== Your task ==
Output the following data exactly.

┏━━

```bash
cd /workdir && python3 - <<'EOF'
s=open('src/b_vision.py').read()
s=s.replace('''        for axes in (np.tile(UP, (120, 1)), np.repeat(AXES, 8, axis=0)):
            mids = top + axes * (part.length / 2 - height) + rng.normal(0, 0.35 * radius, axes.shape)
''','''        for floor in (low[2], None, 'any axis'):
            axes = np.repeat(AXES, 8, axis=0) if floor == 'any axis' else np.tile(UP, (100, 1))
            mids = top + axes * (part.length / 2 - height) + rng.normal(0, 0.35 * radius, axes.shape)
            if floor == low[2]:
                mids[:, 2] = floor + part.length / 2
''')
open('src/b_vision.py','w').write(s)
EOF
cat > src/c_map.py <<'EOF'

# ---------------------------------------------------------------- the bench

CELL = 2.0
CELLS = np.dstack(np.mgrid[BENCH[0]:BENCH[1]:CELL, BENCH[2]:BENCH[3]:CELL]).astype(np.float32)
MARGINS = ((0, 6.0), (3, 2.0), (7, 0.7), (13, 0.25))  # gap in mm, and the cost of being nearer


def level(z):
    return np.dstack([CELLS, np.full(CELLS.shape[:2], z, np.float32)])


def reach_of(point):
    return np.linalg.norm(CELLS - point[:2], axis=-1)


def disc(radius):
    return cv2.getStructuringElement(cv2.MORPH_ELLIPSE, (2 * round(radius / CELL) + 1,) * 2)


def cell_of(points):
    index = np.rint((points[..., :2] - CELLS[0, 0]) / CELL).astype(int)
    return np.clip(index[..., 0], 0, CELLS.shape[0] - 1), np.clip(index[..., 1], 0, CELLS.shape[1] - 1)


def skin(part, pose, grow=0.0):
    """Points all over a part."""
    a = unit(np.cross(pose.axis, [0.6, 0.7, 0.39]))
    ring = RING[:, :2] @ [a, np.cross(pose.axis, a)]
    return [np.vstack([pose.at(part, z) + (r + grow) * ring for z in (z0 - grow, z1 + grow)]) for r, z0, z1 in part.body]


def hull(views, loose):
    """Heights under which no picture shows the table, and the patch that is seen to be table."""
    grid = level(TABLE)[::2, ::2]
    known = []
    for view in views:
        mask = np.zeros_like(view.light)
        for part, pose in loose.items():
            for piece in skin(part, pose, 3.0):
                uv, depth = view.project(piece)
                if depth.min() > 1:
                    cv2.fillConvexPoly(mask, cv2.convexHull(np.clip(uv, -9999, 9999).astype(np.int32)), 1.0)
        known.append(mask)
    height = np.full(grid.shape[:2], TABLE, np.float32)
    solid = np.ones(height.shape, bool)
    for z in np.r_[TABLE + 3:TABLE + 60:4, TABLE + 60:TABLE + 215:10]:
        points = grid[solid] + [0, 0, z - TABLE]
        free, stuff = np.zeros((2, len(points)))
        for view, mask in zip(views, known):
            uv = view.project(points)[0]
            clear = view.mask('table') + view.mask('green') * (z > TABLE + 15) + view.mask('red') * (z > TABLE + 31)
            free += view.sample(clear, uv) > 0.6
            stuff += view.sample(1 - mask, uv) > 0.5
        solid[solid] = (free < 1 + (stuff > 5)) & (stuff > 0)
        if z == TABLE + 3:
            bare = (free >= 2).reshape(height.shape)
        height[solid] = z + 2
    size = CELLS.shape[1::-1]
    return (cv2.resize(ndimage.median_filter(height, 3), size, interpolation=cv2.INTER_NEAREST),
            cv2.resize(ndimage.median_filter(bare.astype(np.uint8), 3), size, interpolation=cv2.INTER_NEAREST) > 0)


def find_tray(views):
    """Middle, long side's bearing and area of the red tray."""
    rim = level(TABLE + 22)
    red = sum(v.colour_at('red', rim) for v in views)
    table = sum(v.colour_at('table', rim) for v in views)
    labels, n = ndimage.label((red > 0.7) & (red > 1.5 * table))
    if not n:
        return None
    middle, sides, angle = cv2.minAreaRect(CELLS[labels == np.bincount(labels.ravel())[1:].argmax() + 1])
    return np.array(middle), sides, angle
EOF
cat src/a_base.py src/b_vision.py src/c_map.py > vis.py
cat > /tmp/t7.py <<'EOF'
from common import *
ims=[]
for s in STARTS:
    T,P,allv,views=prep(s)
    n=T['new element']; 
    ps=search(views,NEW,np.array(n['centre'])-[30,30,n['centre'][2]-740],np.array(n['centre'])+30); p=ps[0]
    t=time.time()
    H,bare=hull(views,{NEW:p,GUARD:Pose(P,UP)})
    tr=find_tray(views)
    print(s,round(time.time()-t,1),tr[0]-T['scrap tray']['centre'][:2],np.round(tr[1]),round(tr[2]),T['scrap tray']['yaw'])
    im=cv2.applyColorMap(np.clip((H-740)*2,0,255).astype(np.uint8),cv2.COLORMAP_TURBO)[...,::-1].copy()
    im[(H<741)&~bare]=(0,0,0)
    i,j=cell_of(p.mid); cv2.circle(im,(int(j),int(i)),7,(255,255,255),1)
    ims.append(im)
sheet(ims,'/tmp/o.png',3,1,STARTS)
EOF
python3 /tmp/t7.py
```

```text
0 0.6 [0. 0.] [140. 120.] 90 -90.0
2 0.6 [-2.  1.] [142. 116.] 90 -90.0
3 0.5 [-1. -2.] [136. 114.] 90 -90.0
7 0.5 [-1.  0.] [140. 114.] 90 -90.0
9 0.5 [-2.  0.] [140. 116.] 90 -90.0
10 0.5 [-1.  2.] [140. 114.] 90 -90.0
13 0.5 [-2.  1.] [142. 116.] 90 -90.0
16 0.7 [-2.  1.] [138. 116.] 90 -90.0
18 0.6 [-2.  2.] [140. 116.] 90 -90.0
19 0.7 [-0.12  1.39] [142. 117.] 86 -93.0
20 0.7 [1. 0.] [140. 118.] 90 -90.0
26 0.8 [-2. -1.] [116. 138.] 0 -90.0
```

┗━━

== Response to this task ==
```bash
cd /workdir && python3 - <<'EOF'
s=open('src/b_vision.py').read()
s=s.replace('''        for axes in (np.tile(UP, (120, 1)), np.repeat(AXES, 8, axis=0)):
            mids = top + axes * (part.length / 2 - height) + rng.normal(0, 0.35 * radius, axes.shape)
''','''        for floor in (low[2], None, 'any axis'):
            axes = np.repeat(AXES, 8, axis=0) if floor == 'any axis' else np.tile(UP, (100, 1))
            mids = top + axes * (part.length / 2 - height) + rng.normal(0, 0.35 * radius, axes.shape)
            if floor == low[2]:
                mids[:, 2] = floor + part.length / 2
''')
open('src/b_vision.py','w').write(s)
EOF
cat > src/c_map.py <<'EOF'

# ---------------------------------------------------------------- the bench

CELL = 2.0
CELLS = np.dstack(np.mgrid[BENCH[0]:BENCH[1]:CELL, BENCH[2]:BENCH[3]:CELL]).astype(np.float32)
MARGINS = ((0, 6.0), (3, 2.0), (7, 0.7), (13, 0.25))  # gap in mm, and the cost of being nearer


def level(z):
    return np.dstack([CELLS, np.full(CELLS.shape[:2], z, np.float32)])


def reach_of(point):
    return np.linalg.norm(CELLS - point[:2], axis=-1)


def disc(radius):
    return cv2.getStructuringElement(cv2.MORPH_ELLIPSE, (2 * round(radius / CELL) + 1,) * 2)


def cell_of(points):
    index = np.rint((points[..., :2] - CELLS[0, 0]) / CELL).astype(int)
    return np.clip(index[..., 0], 0, CELLS.shape[0] - 1), np.clip(index[..., 1], 0, CELLS.shape[1] - 1)


def skin(part, pose, grow=0.0):
    """Points all over a part."""
    a = unit(np.cross(pose.axis, [0.6, 0.7, 0.39]))
    ring = RING[:, :2] @ [a, np.cross(pose.axis, a)]
    return [np.vstack([pose.at(part, z) + (r + grow) * ring for z in (z0 - grow, z1 + grow)]) for r, z0, z1 in part.body]


def hull(views, loose):
    """Heights under which no picture shows the table, and the patch that is seen to be table."""
    grid = level(TABLE)[::2, ::2]
    known = []
    for view in views:
        mask = np.zeros_like(view.light)
        for part, pose in loose.items():
            for piece in skin(part, pose, 3.0):
                uv, depth = view.project(piece)
                if depth.min() > 1:
                    cv2.fillConvexPoly(mask, cv2.convexHull(np.clip(uv, -9999, 9999).astype(np.int32)), 1.0)
        known.append(mask)
    height = np.full(grid.shape[:2], TABLE, np.float32)
    solid = np.ones(height.shape, bool)
    for z in np.r_[TABLE + 3:TABLE + 60:4, TABLE + 60:TABLE + 215:10]:
        points = grid[solid] + [0, 0, z - TABLE]
        free, stuff = np.zeros((2, len(points)))
        for view, mask in zip(views, known):
            uv = view.project(points)[0]
            clear = view.mask('table') + view.mask('green') * (z > TABLE + 15) + view.mask('red') * (z > TABLE + 31)
            free += view.sample(clear, uv) > 0.6
            stuff += view.sample(1 - mask, uv) > 0.5
        solid[solid] = (free < 1 + (stuff > 5)) & (stuff > 0)
        if z == TABLE + 3:
            bare = (free >= 2).reshape(height.shape)
        height[solid] = z + 2
    size = CELLS.shape[1::-1]
    return (cv2.resize(ndimage.median_filter(height, 3), size, interpolation=cv2.INTER_NEAREST),
            cv2.resize(ndimage.median_filter(bare.astype(np.uint8), 3), size, interpolation=cv2.INTER_NEAREST) > 0)


def find_tray(views):
    """Middle, long side's bearing and area of the red tray."""
    rim = level(TABLE + 22)
    red = sum(v.colour_at('red', rim) for v in views)
    table = sum(v.colour_at('table', rim) for v in views)
    labels, n = ndimage.label((red > 0.7) & (red > 1.5 * table))
    if not n:
        return None
    middle, sides, angle = cv2.minAreaRect(CELLS[labels == np.bincount(labels.ravel())[1:].argmax() + 1])
    return np.array(middle), sides, angle
EOF
cat src/a_base.py src/b_vision.py src/c_map.py > vis.py
cat > /tmp/t7.py <<'EOF'
from common import *
ims=[]
for s in STARTS:
    T,P,allv,views=prep(s)
    n=T['new element']; 
    ps=search(views,NEW,np.array(n['centre'])-[30,30,n['centre'][2]-740],np.array(n['centre'])+30); p=ps[0]
    t=time.time()
    H,bare=hull(views,{NEW:p,GUARD:Pose(P,UP)})
    tr=find_tray(views)
    print(s,round(time.time()-t,1),tr[0]-T['scrap tray']['centre'][:2],np.round(tr[1]),round(tr[2]),T['scrap tray']['yaw'])
    im=cv2.applyColorMap(np.clip((H-740)*2,0,255).astype(np.uint8),cv2.COLORMAP_TURBO)[...,::-1].copy()
    im[(H<741)&~bare]=(0,0,0)
    i,j=cell_of(p.mid); cv2.circle(im,(int(j),int(i)),7,(255,255,255),1)
    ims.append(im)
sheet(ims,'/tmp/o.png',3,1,STARTS)
EOF
python3 /tmp/t7.py
```

```text
0 0.6 [0. 0.] [140. 120.] 90 -90.0
2 0.6 [-2.  1.] [142. 116.] 90 -90.0
3 0.5 [-1. -2.] [136. 114.] 90 -90.0
7 0.5 [-1.  0.] [140. 114.] 90 -90.0
9 0.5 [-2.  0.] [140. 116.] 90 -90.0
10 0.5 [-1.  2.] [140. 114.] 90 -90.0
13 0.5 [-2.  1.] [142. 116.] 90 -90.0
16 0.7 [-2.  1.] [138. 116.] 90 -90.0
18 0.6 [-2.  2.] [140. 116.] 90 -90.0
19 0.7 [-0.12  1.39] [142. 117.] 86 -93.0
20 0.7 [1. 0.] [140. 118.] 90 -90.0
26 0.8 [-2. -1.] [116. 138.] 0 -90.0
```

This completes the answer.